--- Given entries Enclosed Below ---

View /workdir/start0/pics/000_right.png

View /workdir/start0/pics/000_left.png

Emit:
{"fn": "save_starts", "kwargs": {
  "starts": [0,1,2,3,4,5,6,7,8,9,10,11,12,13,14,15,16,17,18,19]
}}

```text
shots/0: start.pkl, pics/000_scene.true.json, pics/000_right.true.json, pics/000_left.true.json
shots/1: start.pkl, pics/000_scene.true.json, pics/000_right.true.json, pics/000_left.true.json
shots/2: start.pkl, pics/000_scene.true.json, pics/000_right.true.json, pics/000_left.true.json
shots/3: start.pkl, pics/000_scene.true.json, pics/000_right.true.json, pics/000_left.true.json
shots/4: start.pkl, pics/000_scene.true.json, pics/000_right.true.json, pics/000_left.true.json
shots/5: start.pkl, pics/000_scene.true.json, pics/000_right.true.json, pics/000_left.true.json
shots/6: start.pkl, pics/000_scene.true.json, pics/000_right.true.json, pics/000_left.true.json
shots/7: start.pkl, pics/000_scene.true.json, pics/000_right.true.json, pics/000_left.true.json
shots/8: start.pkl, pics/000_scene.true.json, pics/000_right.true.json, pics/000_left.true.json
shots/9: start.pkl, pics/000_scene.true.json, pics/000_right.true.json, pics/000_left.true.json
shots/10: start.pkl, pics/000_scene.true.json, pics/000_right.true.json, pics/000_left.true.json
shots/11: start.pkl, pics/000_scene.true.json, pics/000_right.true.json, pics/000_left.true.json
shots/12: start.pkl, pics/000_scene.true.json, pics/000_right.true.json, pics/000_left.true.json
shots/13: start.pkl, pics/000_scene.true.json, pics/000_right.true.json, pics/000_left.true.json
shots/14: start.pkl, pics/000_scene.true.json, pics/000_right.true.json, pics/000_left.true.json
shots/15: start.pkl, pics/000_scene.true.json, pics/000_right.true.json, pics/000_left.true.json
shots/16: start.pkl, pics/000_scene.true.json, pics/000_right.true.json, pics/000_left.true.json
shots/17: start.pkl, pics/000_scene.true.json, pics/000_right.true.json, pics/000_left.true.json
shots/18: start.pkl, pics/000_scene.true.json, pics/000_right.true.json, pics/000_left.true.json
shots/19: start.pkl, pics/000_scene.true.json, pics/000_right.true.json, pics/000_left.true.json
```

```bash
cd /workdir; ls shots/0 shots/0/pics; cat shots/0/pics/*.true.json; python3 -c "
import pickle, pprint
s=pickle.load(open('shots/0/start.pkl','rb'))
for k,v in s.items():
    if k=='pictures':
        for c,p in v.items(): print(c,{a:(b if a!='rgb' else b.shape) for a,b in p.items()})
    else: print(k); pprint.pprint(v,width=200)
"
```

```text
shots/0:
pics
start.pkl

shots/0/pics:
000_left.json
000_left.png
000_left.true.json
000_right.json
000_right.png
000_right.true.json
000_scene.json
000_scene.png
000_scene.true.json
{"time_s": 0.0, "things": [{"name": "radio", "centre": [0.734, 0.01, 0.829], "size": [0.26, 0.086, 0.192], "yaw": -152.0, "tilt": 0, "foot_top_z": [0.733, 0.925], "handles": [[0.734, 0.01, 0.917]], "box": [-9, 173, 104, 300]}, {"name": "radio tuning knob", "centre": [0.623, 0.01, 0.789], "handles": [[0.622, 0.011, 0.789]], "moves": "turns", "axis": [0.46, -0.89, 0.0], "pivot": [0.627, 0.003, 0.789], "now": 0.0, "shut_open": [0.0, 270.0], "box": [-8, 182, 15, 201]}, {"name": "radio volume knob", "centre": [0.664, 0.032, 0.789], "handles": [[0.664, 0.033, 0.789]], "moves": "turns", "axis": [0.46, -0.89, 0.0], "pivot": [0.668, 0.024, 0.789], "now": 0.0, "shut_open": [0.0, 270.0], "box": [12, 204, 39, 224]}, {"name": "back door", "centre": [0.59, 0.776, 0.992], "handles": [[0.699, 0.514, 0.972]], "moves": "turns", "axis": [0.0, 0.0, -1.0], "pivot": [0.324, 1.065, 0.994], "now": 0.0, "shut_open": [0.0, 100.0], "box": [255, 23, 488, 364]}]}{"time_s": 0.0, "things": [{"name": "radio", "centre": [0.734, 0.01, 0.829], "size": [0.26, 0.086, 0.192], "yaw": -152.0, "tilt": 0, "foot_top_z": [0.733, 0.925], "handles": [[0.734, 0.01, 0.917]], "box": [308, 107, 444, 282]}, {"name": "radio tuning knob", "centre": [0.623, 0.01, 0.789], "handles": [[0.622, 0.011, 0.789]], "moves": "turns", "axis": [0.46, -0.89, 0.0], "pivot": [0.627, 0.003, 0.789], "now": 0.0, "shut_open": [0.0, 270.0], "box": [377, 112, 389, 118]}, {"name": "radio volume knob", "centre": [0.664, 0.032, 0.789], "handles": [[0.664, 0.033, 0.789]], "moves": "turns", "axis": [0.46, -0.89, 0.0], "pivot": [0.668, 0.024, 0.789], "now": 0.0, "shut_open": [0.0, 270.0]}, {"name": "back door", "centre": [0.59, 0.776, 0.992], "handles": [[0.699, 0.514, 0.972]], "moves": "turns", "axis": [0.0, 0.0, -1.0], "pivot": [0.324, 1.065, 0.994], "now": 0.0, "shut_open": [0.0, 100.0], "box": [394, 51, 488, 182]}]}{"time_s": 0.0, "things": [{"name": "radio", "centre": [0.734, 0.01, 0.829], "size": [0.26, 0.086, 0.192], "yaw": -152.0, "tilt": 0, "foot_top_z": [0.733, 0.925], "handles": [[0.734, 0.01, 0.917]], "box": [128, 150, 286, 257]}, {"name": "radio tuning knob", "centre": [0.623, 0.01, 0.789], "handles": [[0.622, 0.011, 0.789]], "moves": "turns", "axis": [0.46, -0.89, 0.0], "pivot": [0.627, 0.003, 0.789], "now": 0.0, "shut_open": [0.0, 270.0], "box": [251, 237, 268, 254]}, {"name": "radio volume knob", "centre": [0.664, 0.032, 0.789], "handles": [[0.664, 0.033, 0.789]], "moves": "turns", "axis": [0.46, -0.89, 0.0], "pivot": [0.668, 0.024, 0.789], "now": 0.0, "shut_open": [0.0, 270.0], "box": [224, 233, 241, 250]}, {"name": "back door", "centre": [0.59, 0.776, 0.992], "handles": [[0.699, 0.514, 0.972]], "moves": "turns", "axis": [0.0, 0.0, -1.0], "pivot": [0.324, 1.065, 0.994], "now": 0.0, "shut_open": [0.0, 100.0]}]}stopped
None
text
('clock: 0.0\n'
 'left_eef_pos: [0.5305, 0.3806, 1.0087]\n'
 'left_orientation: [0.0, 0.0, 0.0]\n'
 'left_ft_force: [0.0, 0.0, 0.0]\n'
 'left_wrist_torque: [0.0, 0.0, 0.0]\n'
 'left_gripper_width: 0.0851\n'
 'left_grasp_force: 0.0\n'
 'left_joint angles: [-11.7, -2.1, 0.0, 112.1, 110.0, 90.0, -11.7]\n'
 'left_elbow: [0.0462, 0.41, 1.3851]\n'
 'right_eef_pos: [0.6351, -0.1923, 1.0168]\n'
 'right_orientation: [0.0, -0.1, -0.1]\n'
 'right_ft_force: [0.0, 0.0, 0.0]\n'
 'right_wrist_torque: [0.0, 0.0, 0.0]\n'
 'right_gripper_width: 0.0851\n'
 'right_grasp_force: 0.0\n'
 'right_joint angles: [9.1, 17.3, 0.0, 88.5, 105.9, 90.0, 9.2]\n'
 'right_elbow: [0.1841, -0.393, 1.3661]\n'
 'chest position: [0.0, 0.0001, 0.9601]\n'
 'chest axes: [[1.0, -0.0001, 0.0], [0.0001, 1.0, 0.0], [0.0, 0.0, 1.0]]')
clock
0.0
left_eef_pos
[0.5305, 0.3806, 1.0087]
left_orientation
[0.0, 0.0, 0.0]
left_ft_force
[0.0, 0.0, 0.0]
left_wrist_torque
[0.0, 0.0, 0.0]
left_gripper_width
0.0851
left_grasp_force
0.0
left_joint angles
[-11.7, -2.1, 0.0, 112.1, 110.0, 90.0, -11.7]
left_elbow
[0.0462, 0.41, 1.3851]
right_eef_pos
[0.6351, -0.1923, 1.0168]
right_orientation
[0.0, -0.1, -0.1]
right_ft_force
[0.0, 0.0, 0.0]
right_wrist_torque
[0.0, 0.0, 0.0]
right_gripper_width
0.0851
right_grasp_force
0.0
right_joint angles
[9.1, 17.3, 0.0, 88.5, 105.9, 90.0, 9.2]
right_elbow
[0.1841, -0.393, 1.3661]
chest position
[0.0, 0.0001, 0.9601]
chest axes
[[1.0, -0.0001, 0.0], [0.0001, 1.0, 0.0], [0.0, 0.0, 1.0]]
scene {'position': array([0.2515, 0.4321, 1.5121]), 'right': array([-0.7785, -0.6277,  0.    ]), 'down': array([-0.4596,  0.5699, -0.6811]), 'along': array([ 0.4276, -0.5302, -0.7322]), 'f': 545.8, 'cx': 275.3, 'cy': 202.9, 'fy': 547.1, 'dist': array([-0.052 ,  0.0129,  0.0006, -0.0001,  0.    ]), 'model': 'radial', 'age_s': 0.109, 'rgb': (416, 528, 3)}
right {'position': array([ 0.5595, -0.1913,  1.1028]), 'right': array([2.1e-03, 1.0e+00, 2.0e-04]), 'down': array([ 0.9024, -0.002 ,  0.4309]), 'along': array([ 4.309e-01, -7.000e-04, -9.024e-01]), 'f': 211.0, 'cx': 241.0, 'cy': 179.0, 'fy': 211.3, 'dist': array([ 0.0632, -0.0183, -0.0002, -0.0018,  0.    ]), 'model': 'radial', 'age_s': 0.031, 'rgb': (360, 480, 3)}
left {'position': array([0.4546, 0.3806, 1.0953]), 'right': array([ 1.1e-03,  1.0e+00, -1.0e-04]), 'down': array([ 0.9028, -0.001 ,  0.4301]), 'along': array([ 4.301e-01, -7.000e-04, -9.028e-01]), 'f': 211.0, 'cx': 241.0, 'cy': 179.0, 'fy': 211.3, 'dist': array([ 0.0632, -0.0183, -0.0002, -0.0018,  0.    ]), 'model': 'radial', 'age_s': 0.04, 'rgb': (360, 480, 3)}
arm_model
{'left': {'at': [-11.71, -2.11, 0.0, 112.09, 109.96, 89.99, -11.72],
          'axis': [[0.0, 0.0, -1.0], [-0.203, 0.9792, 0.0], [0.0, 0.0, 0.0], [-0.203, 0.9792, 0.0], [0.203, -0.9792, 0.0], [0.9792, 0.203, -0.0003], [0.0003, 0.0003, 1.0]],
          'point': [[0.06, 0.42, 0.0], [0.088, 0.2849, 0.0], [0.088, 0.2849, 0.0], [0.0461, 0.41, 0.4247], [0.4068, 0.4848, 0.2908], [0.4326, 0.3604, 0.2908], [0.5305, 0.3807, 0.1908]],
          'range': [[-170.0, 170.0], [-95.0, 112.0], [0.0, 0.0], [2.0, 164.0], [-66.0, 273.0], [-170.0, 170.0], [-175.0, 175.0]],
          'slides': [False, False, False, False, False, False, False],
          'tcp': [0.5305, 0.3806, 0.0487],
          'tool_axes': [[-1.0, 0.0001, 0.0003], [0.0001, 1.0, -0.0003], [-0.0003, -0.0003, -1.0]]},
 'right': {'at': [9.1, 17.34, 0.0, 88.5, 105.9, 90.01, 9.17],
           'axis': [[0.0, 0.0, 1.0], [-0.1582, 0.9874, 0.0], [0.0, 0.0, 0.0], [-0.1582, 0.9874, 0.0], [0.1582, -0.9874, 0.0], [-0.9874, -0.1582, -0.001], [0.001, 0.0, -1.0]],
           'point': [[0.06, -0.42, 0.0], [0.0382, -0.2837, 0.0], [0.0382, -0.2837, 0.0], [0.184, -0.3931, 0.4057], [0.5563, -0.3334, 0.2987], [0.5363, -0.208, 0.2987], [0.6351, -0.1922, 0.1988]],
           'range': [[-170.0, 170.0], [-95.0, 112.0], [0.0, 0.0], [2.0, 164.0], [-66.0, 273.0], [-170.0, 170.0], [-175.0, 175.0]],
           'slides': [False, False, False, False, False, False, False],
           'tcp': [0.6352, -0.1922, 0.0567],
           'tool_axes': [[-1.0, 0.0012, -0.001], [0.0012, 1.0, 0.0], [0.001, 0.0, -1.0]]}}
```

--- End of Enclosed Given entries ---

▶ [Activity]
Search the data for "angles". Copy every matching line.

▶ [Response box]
 'left_joint angles: [-11.7, -2.1, 0.0, 112.1, 110.0, 90.0, -11.7]\n'
 'right_joint angles: [9.1, 17.3, 0.0, 88.5, 105.9, 90.0, 9.2]\n'
left_joint angles
right_joint angles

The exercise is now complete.